Kunzea acicularis
- Conservation status: Declared rare (DEC)

Scientific classification
- Kingdom: Plantae
- Clade: Tracheophytes
- Clade: Angiosperms
- Clade: Eudicots
- Clade: Rosids
- Order: Myrtales
- Family: Myrtaceae
- Genus: Kunzea
- Species: K. acicularis
- Binomial name: Kunzea acicularis Toelken & G.F.Craig

= Kunzea acicularis =

- Genus: Kunzea
- Species: acicularis
- Authority: Toelken & G.F.Craig
- Conservation status: R

Species of shrub

Kunzea acicularis is a flowering plant in the myrtle family, Myrtaceae and is endemic to the south-west of Western Australia. It is a shrub with a few erect stems, small and groups of three to five, pink to mauve flowers. It is a rare, recently described species only known from a small area near Ravensthorpe.

==Description==
Kunzea acicularis is a shrub which grows to a height of up to 2 m, with a few erect, irregularly-branched stems which are covered with fine hairs when young. The leaves are egg-shaped with the narrower end towards the base, densely hairy, 3.5-6 mm long, about 2 mm wide, with a stalk less than 1 mm long.

Three to five pink to mauve flowers are arranged in groups on the ends of branches. The flowers are surrounded by hairy, narrow triangular bracts and bracteoles about 3 mm long and 1 mm wide. The sepals are about 2 mm long and hairy and the five petals are 3-4 mm long and almost round. There are about 26 stamens which are usually longer than the petals and a style 6-7 mm long. Flowering occurs in October and November and is followed by fruit which are hairy urn-shaped capsules with the sepals attached.

==Taxonomy and naming==
This species was first formally described in 2007 by Hellmut Toelken and Gil Craig and the description was published in Nuytsia. The specific epithet (acicularis) is a Latin word meaning "like a needle" referring to the needle-like bracts.

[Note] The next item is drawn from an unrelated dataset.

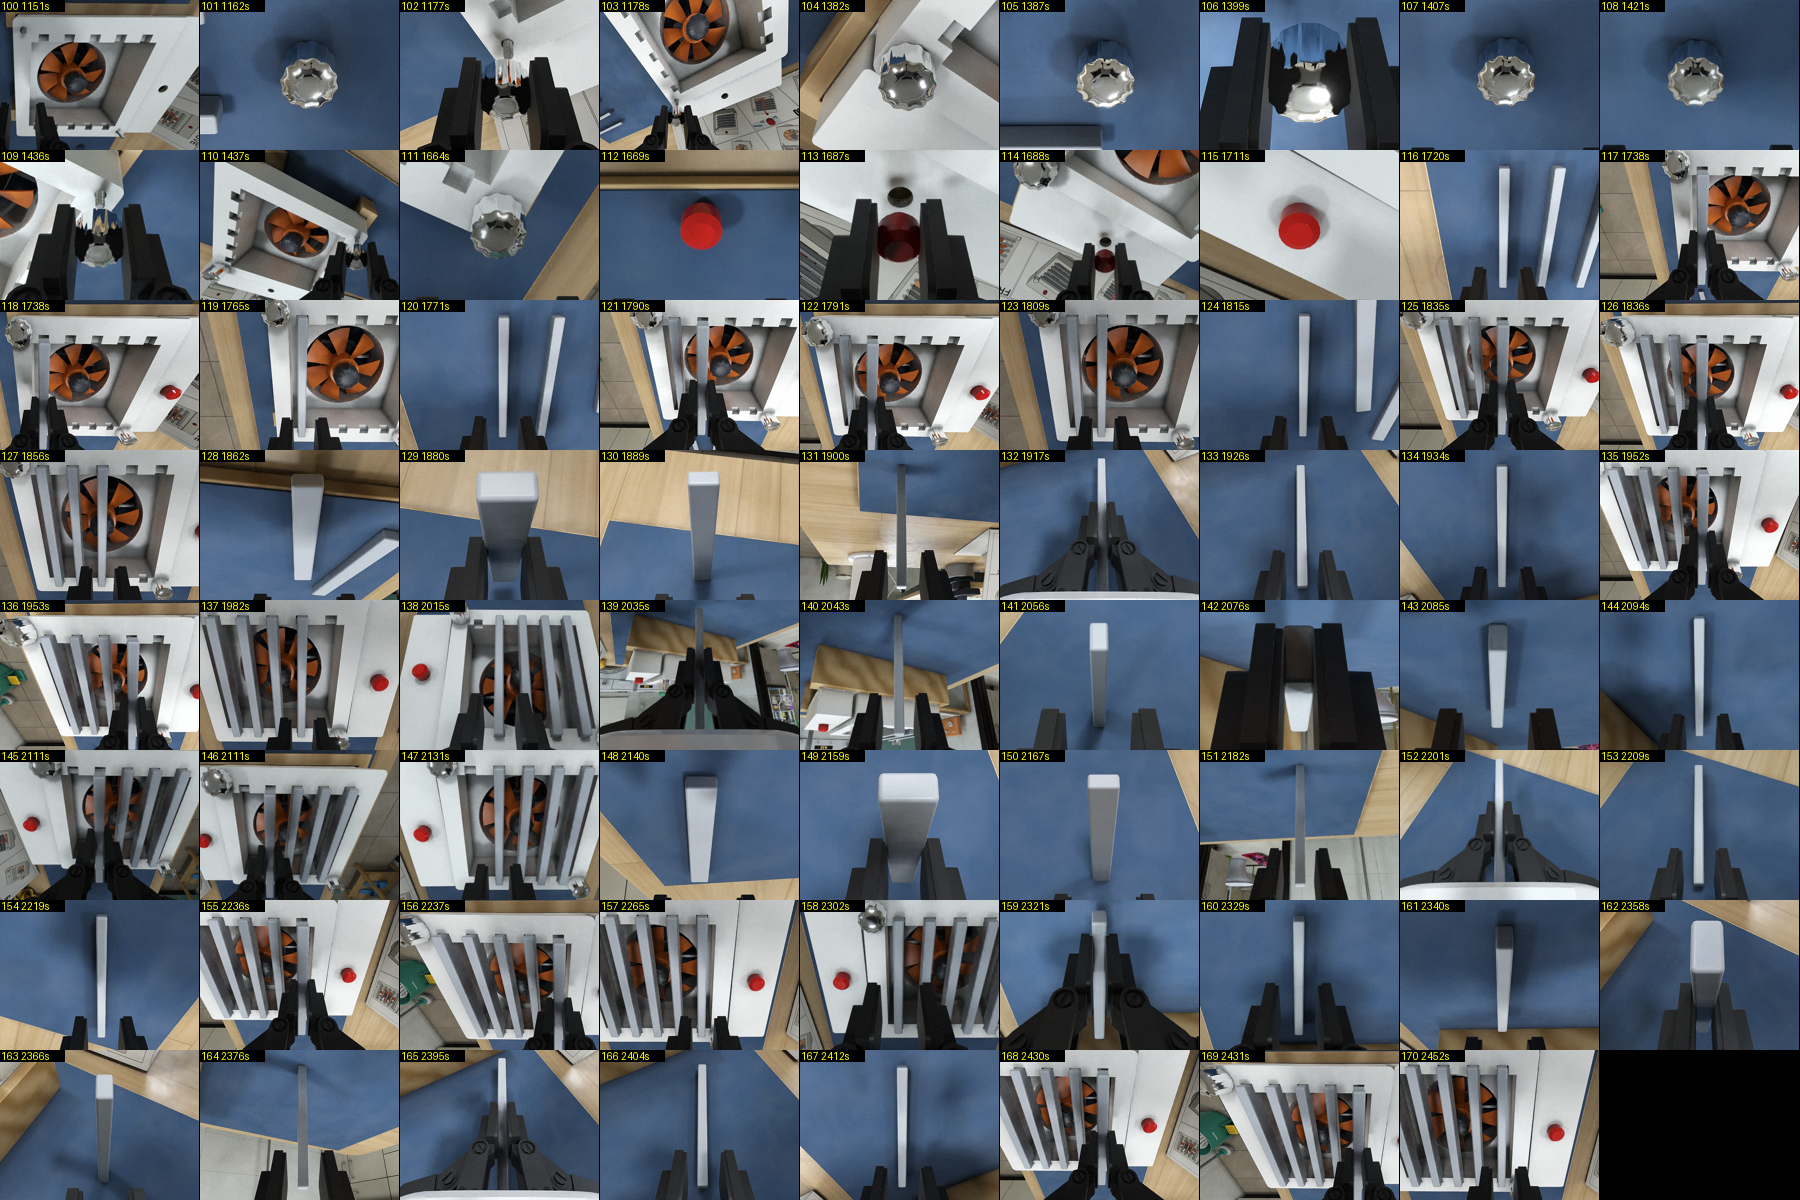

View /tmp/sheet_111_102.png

==Distribution and habitat==
This kunzea grows in mallee and heath on hills and slopes north-east of Ravensthorpe in the Esperance Plains biogeographic region.

==Conservation==
Kunzea acicularis is classified as "Threatened Flora (Declared Rare Flora — Extant)" by the Western Australian Government Department of Parks and Wildlife and an interim recovery plan has been prepared.